What does Alex Borg's answer say about the man who would be PM?
The PN leader fuelled an anti-Muslim agenda that is gaining global traction, writes Colm Regan
I’m not antisemitic; indeed, many of my friends are Jewish, but there is no place for another synagogue in this country. Similarly, I’m not anti-Catholic, and many more of my friends are Catholics, but there is clearly no need for another church in Malta.
Such assertions are clearly tongue-in-cheek (and utterly silly), but if stated in particular contexts they might well evoke negativity. Not just about the statements themselves, but more about what lies beneath and around them and why they might be stated?
And if I was to add that while yet more of my friends were Muslim, but there is no need or place for another mosque in Malta, would it pose the same response? Why would someone go to the trouble of uttering such fatuous nonsense?
But of course, readers of this paper (and many other media across Malta) will immediately know what this is about. Not only will they be familiar with the specific context of the debate during our recent general election, they will be fully au fait with its broader context and meaning.
They will readily know that it is neither a simple nor straightforward discussion. They will recognise that the debate is not about the practicalities of faith provision in Malta or about the views of our PM or the leader of the opposition but is about making political use of “trigger” words, signals and audiences.
When asked whether Malta needed an additional mosque, Alex Borg responded in the negative. This might (or might not) have been a fair or reasonable answer. However, Borg chose to go much further in his response, insisting that because “we are a Catholic country… there is no place for a mosque.”
Had Malta’s Muslims done something to earn Borg’s ire or opposition? Had the current mosque in Paola engaged in some nefarious activity? Had the presence of Muslims in Malta besmirched Malta’s Christian patina?
I suspect that all fair-minded Maltese would agree that none of this could be true or accurate.
So, it is legitimate to ask what was Alex Borg’s intent? What threat, challenge or grievance prompted his response?
Was he seeking to present himself and the Nationalist Party as defenders of Malta’s particular Christian identity when faced with the natural (and perfectly normal) increase of Islam as a result of the country’s economic and cultural growth?
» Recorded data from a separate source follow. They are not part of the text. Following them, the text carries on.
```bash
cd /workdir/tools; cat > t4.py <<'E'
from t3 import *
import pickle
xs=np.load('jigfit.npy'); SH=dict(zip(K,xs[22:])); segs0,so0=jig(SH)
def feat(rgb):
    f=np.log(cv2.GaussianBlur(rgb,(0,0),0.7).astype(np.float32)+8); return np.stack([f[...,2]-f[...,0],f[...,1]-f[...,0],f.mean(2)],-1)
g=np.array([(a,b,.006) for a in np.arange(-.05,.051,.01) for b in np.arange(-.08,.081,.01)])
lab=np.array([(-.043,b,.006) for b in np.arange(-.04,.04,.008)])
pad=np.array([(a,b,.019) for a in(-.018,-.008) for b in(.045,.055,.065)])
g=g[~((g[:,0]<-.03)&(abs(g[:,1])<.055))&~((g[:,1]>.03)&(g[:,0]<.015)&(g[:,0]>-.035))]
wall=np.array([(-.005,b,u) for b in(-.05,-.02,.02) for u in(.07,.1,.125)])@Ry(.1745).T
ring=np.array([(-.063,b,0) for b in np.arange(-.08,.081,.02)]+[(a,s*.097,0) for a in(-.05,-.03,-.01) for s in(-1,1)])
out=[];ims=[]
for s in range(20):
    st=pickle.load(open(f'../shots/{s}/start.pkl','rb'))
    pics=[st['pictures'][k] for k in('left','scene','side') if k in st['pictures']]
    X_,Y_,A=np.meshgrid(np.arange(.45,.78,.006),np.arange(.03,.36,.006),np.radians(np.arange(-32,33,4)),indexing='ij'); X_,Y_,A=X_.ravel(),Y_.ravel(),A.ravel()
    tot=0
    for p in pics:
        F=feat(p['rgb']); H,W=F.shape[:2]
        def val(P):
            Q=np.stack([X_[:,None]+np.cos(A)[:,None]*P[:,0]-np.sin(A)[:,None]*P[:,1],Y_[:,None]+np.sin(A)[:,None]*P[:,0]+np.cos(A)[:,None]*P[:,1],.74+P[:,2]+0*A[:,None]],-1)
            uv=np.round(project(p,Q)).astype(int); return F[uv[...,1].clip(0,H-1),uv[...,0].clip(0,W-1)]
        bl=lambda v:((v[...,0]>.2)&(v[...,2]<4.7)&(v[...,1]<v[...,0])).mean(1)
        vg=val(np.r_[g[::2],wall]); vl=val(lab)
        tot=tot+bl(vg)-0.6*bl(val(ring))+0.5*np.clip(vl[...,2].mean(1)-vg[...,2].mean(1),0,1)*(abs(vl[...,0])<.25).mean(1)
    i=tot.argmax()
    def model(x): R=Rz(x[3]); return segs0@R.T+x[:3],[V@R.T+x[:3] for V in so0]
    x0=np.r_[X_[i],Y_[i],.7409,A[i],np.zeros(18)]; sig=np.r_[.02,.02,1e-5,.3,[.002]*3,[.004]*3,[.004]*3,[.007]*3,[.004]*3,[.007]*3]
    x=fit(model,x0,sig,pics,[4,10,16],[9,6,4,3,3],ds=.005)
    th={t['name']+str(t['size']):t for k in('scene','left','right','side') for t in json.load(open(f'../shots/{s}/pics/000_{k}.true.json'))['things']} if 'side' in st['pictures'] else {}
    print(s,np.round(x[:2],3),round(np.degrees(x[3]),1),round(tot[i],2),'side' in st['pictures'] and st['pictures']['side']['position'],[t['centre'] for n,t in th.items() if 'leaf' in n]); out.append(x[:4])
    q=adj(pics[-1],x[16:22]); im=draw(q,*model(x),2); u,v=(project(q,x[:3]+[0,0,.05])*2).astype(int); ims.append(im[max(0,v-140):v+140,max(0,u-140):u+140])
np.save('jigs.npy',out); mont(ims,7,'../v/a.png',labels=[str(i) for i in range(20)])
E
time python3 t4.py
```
While he most likely did not intend to place himself in the current ideological campaign around supposed “civilisational erasure” as asserted by JD Vance and many other conservative and far-right individuals and parties in Europe and elsewhere, he cannot feign ignorance of that context.
In that campaign (and in the bigoted minds of many), the mere presence or practice of Islam is deemed a threat to our fragile Christian faith base.
Borg knew fully what he was doing and he chose to do it, nonetheless. What does this tell us about the man who would be a future PM, and one deemed to have been a winner in the recent election?
Did he have no concern about how Malta’s Muslims might hear (and importantly feel) his outburst?
Many might dismiss such concerns as irrelevant, of no consequence. Borg appears to have assumed (correctly?) that his assertion about mosques would have no consequence (except, perhaps in wooing some prejudiced Maltese voters).
Given the relative lack of broader public debate on his commentary (but see Times of Malta columnist Ranier Fsadni), it appears he need have no regrets about making it.
Perhaps he felt it would help his trust or leadership credentials among a particular cohort of the Maltese population? His words are now a matter of public record, and he has not sought to amend or clarify them.
For me, his comments were abusive of Malta’s Muslims and fed into a broader international agenda. An agenda that is currently on the rise, fuelled and encouraged as it is by the likes of Trump, Vance, Farage, Modi - Islam as being in some way incompatible with “national” identity.
An agenda that similarly fuels antisemitism when espoused by elements of the far right. And an agenda that in its worst iteration (as asserted most recently on the Belfast riots by Elon Musk) becomes a call to hatred and violence.
Borg’s commentary needs to be called out if only to remind him that his (badly needed) role is to be inclusive of all of Malta’s population and not simply those represented by himself and his party.
We simply cannot afford to be unthinking fellow travellers in his commentary.